Despite this, some politicians, like Vice President Harris and socialist Vermont Senator Bernie Sanders, are advocating for policies that would negatively affect the availability of these drugs and have a chilling effect on the development of new health-inducing treatments.


Americans are right to be skeptical about the approach taken by Harris and Sanders. The Biden-Harris Administration took a long victory lap over the passage of their cynically named “Inflation Reduction Act” (IRA) and its features they claimed would lower healthcare costs. But, costs, premiums, and out-of-pocket expenses continue to climb. The absence of the IRA’s success has not deterred Harris from continuing to chime in on rising healthcare costs.
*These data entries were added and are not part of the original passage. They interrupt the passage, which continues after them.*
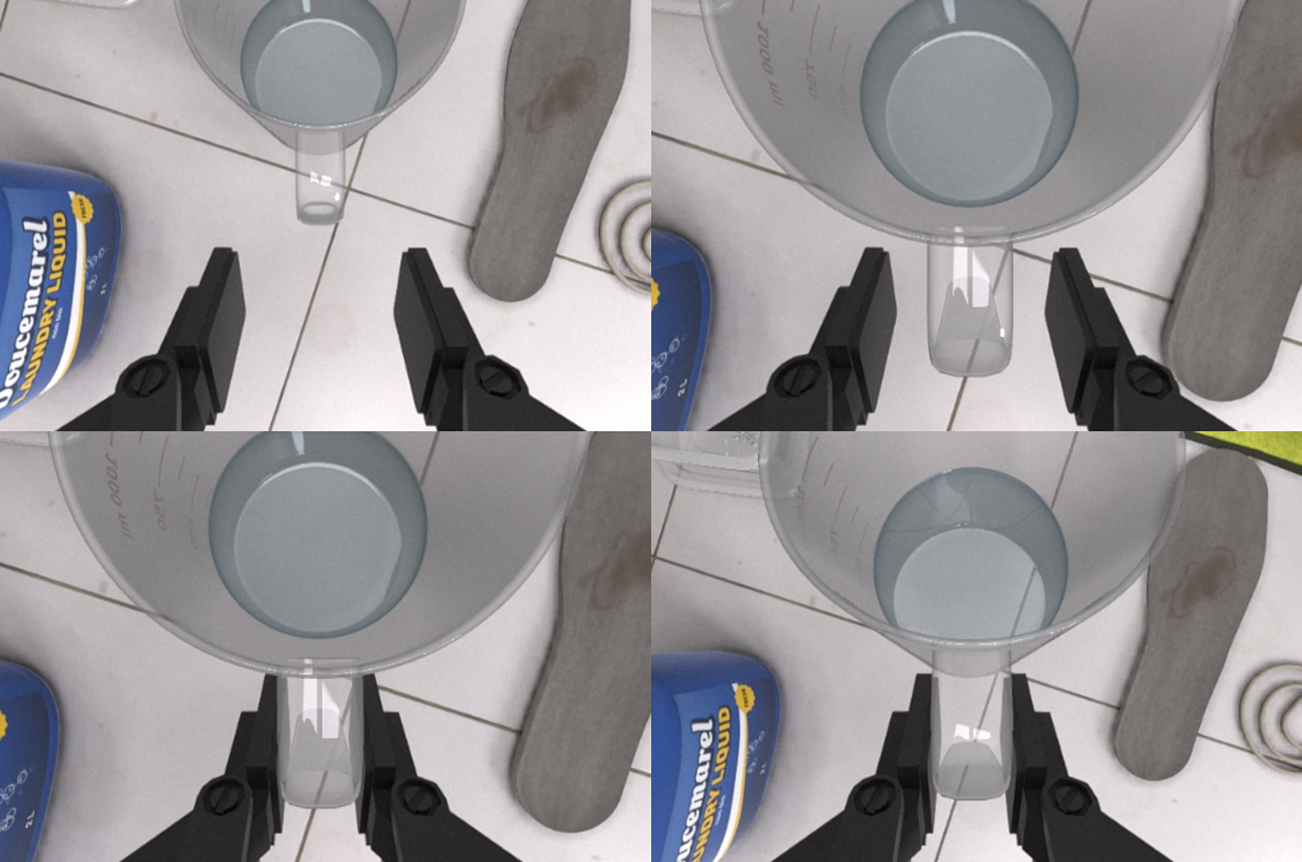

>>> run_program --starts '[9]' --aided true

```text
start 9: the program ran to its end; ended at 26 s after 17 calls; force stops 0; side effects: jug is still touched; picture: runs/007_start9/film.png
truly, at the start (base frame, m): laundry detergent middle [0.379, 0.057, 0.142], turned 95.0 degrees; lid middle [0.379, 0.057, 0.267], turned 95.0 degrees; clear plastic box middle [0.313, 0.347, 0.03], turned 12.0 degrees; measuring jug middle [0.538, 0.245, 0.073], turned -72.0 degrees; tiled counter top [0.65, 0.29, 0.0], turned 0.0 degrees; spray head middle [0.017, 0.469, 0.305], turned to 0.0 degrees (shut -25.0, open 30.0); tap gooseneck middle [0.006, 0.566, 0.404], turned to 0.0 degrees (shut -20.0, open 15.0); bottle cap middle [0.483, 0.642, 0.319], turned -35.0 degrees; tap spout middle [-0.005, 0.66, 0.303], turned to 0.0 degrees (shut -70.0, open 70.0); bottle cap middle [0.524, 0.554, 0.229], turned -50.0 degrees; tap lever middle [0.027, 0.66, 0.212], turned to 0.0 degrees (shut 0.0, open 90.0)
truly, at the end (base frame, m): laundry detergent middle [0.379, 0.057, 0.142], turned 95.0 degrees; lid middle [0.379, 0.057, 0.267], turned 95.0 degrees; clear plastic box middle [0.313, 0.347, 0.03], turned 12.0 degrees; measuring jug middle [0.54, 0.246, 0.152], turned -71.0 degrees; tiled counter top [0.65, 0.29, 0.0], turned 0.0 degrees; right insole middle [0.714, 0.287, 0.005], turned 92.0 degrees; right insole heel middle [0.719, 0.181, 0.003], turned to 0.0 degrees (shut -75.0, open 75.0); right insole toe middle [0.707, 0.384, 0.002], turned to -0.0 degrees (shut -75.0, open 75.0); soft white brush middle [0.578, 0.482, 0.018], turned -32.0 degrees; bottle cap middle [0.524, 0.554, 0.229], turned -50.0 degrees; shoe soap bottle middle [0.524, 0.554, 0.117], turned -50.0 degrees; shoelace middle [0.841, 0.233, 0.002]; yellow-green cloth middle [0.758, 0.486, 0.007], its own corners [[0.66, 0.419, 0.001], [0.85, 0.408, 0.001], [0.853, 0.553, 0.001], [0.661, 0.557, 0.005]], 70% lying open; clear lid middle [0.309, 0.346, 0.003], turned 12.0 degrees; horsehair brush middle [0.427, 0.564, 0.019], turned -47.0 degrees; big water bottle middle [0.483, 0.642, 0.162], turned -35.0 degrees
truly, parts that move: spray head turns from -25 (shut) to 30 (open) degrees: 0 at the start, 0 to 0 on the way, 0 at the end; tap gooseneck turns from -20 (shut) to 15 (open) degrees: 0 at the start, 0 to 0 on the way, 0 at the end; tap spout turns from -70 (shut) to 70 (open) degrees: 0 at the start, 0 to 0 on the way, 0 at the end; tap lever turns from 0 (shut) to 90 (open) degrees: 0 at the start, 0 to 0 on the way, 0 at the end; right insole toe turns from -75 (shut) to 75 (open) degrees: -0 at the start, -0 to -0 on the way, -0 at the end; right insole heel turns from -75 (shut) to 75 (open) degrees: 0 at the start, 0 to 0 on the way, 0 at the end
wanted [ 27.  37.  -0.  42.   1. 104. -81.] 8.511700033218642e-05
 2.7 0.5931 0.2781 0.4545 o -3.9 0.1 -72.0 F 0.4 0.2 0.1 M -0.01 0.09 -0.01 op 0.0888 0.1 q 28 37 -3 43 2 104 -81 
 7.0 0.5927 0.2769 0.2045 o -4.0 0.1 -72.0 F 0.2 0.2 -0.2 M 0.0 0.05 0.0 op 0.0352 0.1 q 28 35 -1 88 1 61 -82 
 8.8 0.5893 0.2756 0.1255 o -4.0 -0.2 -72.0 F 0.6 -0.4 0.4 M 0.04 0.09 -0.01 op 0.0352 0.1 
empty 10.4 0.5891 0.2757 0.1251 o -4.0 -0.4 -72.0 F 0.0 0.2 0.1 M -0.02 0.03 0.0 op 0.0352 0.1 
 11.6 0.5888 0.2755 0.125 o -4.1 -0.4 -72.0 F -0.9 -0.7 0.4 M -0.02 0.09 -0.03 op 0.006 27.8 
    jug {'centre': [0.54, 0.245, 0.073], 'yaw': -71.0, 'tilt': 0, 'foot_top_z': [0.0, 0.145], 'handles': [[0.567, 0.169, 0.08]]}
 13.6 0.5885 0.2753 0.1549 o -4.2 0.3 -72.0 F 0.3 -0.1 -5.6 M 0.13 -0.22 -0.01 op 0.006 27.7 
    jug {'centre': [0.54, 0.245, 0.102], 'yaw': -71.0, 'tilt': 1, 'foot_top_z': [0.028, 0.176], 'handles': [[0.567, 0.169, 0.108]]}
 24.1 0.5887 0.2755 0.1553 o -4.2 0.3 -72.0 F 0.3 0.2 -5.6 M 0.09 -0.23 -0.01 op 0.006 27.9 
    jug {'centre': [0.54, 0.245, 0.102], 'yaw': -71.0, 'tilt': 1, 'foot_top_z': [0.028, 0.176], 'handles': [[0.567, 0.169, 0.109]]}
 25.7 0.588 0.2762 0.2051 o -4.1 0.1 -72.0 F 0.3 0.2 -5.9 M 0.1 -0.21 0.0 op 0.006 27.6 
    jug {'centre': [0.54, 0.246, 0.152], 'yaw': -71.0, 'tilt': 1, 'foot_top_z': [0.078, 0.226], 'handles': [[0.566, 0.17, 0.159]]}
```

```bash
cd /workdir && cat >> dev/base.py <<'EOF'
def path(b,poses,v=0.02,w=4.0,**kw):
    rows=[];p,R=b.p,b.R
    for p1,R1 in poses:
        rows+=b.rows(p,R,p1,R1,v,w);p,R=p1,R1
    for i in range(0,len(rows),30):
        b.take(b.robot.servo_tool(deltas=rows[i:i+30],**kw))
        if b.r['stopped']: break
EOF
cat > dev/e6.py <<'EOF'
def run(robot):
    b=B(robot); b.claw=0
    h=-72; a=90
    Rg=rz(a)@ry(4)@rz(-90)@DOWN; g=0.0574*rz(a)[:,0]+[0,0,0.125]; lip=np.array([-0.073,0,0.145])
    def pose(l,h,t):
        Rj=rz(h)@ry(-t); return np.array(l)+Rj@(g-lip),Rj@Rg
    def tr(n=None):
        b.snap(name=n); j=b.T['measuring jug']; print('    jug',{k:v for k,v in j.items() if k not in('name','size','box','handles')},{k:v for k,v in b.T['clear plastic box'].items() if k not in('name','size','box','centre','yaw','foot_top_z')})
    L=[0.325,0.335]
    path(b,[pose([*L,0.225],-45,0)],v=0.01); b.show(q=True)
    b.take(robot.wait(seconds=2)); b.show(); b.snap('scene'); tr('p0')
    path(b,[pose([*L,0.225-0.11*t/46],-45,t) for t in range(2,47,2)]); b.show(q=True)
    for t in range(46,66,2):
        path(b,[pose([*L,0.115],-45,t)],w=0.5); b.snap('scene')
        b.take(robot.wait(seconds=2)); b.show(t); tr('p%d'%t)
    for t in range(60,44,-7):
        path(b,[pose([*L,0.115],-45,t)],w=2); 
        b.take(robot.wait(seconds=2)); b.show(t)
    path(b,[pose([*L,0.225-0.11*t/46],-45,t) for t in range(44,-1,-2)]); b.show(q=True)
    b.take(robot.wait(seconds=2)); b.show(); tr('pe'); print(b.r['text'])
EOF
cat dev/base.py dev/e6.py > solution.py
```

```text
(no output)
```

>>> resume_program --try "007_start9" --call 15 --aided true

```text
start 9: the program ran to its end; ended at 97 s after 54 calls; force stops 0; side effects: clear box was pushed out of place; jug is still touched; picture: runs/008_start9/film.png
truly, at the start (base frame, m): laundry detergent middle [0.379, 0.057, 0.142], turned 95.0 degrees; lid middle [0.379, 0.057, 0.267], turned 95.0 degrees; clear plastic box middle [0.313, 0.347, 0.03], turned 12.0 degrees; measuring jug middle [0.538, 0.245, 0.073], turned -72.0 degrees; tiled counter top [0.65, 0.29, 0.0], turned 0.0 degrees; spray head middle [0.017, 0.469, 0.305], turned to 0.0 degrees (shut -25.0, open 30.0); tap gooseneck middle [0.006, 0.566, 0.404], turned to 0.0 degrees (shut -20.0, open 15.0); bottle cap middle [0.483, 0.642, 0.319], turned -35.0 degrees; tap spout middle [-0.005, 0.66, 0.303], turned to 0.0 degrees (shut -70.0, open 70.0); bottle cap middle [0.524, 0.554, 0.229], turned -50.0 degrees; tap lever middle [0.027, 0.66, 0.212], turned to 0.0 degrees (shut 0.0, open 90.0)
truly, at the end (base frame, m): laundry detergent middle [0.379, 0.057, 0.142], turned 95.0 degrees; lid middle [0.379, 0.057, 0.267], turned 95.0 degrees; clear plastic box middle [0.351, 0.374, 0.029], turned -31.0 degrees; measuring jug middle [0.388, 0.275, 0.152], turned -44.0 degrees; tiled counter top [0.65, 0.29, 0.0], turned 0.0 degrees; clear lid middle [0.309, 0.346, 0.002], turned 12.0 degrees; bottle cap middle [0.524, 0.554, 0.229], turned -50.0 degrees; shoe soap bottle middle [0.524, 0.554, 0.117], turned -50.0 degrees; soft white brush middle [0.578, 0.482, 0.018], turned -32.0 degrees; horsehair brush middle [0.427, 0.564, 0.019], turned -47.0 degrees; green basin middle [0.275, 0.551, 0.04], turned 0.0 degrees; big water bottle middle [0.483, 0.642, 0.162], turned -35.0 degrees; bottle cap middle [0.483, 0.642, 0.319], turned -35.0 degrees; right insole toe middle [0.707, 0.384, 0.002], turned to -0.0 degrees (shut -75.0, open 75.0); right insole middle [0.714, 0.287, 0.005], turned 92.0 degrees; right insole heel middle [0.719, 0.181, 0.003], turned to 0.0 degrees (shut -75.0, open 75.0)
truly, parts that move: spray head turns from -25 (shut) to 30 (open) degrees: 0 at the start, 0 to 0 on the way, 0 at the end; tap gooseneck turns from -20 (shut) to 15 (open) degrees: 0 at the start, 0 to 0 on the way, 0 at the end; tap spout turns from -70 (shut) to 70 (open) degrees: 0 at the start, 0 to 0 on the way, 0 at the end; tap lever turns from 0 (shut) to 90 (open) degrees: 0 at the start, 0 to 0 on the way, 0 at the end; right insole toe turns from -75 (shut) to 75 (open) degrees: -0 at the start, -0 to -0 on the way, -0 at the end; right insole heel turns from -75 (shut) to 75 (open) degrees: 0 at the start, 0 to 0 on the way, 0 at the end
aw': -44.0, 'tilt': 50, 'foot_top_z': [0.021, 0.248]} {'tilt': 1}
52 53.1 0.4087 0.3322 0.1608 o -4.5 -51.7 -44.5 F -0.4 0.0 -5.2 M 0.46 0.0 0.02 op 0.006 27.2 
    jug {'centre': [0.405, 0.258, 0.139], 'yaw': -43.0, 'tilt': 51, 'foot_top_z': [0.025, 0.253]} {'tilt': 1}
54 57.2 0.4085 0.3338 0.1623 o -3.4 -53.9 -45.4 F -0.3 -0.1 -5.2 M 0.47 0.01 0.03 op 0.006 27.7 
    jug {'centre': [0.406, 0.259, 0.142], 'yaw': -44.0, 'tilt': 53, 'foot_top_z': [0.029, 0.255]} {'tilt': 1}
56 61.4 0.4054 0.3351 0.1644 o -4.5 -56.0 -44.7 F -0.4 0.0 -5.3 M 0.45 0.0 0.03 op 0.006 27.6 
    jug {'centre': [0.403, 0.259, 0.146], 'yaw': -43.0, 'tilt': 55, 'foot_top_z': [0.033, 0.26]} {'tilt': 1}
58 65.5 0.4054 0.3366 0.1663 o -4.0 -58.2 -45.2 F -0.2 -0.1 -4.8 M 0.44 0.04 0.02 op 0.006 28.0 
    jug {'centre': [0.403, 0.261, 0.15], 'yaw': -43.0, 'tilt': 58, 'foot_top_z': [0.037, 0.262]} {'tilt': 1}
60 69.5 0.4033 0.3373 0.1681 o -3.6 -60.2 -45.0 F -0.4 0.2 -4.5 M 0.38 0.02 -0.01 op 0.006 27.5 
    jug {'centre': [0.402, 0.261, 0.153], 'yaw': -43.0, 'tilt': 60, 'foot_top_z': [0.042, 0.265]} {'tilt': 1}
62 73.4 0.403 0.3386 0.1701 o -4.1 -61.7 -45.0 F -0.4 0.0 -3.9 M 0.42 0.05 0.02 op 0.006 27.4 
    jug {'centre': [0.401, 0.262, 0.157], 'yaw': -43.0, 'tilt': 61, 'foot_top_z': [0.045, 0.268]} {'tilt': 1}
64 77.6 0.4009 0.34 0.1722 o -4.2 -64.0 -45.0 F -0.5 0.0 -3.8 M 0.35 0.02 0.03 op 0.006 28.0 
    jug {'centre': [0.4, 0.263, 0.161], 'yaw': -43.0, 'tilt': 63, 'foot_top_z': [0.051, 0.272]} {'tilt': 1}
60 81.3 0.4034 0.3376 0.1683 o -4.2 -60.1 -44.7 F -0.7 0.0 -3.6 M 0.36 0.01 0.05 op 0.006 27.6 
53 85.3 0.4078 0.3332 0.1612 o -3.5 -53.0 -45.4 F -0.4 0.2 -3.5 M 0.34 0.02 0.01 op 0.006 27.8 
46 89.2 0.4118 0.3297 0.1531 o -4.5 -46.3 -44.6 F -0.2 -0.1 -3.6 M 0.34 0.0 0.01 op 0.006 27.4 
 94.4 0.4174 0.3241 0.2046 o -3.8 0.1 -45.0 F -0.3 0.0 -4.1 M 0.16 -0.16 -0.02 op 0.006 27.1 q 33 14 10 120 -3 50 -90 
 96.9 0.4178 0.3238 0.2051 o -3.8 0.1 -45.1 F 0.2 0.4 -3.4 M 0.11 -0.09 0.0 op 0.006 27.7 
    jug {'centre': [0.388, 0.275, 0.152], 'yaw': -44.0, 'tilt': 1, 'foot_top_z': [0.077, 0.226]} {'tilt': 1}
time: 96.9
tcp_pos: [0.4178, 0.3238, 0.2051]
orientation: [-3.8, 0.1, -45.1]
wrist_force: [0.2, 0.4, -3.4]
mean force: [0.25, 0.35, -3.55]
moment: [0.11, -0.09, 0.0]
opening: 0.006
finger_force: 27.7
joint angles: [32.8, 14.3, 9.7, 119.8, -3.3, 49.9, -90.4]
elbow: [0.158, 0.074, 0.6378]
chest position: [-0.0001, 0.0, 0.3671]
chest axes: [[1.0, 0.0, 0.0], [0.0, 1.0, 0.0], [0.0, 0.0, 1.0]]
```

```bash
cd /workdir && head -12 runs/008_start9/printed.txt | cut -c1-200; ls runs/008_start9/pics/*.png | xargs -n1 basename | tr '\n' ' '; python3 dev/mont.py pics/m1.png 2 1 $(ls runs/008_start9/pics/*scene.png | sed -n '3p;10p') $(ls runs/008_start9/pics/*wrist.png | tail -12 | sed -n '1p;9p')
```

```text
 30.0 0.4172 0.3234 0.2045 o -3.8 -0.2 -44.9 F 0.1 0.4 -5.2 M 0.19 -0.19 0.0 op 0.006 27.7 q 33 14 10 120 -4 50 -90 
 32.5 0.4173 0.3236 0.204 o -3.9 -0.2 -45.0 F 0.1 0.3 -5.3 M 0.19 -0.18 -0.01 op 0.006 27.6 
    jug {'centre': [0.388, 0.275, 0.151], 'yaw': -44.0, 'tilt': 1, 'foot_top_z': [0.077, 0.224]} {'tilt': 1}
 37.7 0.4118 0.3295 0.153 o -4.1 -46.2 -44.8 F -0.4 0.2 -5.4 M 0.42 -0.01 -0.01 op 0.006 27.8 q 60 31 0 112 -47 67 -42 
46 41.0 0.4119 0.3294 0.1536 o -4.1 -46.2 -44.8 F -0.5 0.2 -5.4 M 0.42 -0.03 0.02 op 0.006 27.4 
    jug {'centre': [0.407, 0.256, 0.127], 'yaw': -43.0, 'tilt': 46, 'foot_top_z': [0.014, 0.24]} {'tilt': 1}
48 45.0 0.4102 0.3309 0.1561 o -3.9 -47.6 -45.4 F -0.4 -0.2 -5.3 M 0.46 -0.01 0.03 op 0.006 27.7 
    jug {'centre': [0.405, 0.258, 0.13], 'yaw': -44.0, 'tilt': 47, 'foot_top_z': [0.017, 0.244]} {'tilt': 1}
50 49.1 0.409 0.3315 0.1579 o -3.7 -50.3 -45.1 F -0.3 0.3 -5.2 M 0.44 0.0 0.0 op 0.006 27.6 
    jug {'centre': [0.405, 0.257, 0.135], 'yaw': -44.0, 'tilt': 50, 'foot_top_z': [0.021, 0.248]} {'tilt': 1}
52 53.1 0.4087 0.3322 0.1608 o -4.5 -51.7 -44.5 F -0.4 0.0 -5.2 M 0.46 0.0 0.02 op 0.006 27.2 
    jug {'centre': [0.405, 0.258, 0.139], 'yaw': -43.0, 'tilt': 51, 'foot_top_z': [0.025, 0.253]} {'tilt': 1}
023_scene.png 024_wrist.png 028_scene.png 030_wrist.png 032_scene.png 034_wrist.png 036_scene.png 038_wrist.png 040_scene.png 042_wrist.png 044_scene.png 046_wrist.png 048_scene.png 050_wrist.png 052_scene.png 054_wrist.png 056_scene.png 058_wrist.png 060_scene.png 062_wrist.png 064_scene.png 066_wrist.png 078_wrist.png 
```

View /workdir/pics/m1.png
In fact, she wants to double-down on the IRA and expand price-fixing negotiations for up to 50 drugs per year.


This strategy is consistent with Harris’s short-lived campaign for President in 2019, when, explaining how she would force private pharmaceutical companies to accept her price caps, said, "I will snatch their patent, so that we will take over." In this context, the “we” to which she refers is the government under Democrat control.


Through the IRA, Biden-Harris intentionally pushed costs to private insurers, who will undoubtedly be forced to ration care. Instead of disincentivizing the use of life-saving classes of medications like GLPs, the Administration should focus on expanding Medicare and private plan eligibility for these and other beneficial cost-saving medications.


Heart disease, for which obesity is a major contributing factor, remains the leading killer of adults in the United States. Strokes and diabetes, which also correlate strongly to obesity, are the fifth and eighth leading causes.  There are further links between obesity and other deadly ailments, such as liver disease, kidney disease, some types of cancer, and even dementia. Cardiovascular diseases alone cost our nation $400 billion annually in healthcare costs and lost productivity, an amount projected to explode in the decades ahead.


Medicare needs to take a page from government and private plans, realize the potential long-term savings GLPs represent, and get onboard offering coverage. Considering the record of the current Administration and the rhetoric currently being employed by Vice President Harris, one would reasonably conclude they don’t care about the financial and human costs associated with these afflictions.


There is no denying that GLPs are helping a growing number of Americans shed pounds while offering hope for stemming our nation’s exploding increase of cardiovascular disease.  In November, voters have a chance to vote with their heart, in more ways than one.